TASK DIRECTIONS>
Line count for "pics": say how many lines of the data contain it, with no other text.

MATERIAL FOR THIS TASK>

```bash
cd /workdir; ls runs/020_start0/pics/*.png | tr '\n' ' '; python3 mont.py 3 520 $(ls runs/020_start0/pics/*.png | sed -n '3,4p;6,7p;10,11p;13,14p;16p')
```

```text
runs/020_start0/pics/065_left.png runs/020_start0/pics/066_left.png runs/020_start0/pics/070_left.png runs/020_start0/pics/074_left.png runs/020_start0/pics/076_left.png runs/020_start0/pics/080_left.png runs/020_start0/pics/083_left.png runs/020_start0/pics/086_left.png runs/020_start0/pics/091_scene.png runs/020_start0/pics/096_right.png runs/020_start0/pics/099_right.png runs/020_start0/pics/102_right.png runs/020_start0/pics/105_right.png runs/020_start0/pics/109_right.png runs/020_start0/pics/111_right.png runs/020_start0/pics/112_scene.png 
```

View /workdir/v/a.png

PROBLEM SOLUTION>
2